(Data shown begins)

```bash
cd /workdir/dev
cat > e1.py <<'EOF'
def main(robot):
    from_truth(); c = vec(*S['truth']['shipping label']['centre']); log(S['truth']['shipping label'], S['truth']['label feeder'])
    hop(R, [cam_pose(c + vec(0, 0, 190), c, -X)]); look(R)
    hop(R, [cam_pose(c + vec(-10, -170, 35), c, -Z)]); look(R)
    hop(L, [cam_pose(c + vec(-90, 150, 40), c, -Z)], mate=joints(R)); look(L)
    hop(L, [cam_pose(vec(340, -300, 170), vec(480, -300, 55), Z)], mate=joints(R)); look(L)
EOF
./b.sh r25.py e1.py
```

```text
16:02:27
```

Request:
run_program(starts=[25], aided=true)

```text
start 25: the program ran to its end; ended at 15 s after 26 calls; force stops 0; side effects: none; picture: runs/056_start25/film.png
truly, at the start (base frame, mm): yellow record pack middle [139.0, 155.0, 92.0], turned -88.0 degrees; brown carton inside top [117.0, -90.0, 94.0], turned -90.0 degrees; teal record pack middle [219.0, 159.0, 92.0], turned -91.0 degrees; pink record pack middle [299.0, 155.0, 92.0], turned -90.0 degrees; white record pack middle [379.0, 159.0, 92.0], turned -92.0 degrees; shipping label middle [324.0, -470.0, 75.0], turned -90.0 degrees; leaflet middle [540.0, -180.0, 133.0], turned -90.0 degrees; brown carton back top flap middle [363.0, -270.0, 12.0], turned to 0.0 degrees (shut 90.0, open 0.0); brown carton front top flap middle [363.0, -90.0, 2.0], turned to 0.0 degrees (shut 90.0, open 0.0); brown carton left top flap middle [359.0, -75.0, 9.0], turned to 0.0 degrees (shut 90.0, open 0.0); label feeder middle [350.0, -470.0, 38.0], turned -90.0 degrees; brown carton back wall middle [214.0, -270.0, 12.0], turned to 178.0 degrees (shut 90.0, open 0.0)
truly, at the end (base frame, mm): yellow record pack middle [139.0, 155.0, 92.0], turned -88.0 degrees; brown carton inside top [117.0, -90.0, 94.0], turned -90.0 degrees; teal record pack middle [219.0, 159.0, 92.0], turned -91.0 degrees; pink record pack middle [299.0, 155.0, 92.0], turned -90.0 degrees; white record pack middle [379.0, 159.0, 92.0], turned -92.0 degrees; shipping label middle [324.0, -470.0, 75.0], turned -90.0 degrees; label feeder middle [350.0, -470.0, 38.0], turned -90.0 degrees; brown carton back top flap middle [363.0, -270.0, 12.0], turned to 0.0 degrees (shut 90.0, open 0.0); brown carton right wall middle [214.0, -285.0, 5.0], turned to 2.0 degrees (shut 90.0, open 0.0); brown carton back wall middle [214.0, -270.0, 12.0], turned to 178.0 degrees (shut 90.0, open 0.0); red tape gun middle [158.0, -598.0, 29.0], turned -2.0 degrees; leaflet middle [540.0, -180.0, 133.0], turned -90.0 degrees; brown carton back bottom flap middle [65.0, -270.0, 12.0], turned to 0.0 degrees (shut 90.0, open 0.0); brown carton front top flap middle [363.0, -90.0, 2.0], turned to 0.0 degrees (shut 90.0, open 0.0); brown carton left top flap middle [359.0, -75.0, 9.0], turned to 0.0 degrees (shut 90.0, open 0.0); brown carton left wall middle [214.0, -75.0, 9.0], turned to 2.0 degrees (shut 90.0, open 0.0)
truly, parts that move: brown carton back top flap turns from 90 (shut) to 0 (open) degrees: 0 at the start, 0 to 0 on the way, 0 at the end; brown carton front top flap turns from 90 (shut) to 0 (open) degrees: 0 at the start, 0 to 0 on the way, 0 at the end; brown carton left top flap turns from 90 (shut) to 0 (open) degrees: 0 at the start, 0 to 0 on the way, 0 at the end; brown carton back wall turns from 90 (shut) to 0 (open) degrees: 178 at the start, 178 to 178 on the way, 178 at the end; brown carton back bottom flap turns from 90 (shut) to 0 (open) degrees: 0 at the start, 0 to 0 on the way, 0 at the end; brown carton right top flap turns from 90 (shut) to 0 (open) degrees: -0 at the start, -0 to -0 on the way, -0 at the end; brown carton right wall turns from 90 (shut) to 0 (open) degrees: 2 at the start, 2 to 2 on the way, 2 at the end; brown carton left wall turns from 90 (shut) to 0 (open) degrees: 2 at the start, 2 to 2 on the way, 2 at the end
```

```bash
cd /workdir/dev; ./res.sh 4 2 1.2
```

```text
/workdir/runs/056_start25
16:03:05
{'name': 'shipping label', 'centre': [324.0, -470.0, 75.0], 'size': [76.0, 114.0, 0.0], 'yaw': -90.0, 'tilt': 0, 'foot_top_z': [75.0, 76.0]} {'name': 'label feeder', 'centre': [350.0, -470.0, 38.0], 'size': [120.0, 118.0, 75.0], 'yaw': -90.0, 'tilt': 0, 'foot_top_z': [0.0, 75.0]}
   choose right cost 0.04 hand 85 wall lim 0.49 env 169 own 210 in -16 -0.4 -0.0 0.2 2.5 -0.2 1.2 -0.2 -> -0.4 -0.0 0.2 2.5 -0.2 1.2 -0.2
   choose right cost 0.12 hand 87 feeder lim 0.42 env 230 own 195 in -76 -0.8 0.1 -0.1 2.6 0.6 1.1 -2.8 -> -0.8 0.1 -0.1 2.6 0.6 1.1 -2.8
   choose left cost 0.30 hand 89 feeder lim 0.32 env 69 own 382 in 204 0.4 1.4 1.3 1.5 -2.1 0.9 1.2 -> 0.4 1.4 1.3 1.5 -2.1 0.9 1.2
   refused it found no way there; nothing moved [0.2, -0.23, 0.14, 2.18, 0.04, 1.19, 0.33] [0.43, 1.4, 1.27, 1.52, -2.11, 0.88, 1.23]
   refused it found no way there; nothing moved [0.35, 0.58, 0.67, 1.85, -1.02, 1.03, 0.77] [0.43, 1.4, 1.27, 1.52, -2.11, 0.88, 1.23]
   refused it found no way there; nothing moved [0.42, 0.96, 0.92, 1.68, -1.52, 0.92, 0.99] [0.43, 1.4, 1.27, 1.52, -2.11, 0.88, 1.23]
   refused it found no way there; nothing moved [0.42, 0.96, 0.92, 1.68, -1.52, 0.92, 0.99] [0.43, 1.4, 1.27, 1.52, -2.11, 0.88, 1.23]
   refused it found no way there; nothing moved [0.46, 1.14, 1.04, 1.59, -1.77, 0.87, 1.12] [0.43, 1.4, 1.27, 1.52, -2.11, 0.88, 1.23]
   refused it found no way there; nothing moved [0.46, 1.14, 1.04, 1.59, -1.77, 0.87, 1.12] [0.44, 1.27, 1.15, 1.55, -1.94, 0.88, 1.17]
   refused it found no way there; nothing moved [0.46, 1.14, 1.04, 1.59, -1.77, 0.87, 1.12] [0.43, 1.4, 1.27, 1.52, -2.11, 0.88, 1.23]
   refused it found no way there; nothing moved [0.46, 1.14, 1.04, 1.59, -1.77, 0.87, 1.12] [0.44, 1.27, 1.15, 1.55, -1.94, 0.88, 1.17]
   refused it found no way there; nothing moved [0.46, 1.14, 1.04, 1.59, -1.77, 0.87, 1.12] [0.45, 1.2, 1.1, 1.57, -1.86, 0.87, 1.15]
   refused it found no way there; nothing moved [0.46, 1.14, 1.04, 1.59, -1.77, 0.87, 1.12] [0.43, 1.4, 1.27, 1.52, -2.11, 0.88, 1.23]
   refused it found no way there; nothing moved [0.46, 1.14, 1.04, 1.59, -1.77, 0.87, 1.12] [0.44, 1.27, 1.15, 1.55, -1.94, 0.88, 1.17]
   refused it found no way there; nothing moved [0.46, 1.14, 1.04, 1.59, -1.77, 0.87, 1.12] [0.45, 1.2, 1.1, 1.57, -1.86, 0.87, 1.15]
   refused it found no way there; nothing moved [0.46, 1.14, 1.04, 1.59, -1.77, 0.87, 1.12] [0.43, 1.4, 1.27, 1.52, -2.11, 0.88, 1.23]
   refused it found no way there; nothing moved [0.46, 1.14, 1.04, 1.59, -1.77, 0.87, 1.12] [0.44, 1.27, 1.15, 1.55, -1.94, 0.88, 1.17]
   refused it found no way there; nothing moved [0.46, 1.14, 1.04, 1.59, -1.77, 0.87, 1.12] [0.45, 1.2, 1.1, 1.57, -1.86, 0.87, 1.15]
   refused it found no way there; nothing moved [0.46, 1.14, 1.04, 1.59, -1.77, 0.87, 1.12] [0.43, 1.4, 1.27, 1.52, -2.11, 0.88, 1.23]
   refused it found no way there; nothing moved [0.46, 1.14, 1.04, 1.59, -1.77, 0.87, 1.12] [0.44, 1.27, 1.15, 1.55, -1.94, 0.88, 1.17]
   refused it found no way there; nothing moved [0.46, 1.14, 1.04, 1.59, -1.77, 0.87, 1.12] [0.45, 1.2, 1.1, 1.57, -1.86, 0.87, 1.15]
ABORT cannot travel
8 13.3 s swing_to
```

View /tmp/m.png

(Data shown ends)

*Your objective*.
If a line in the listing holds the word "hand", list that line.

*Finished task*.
   choose right cost 0.04 hand 85 wall lim 0.49 env 169 own 210 in -16 -0.4 -0.0 0.2 2.5 -0.2 1.2 -0.2 -> -0.4 -0.0 0.2 2.5 -0.2 1.2 -0.2
   choose right cost 0.12 hand 87 feeder lim 0.42 env 230 own 195 in -76 -0.8 0.1 -0.1 2.6 0.6 1.1 -2.8 -> -0.8 0.1 -0.1 2.6 0.6 1.1 -2.8
   choose left cost 0.30 hand 89 feeder lim 0.32 env 69 own 382 in 204 0.4 1.4 1.3 1.5 -2.1 0.9 1.2 -> 0.4 1.4 1.3 1.5 -2.1 0.9 1.2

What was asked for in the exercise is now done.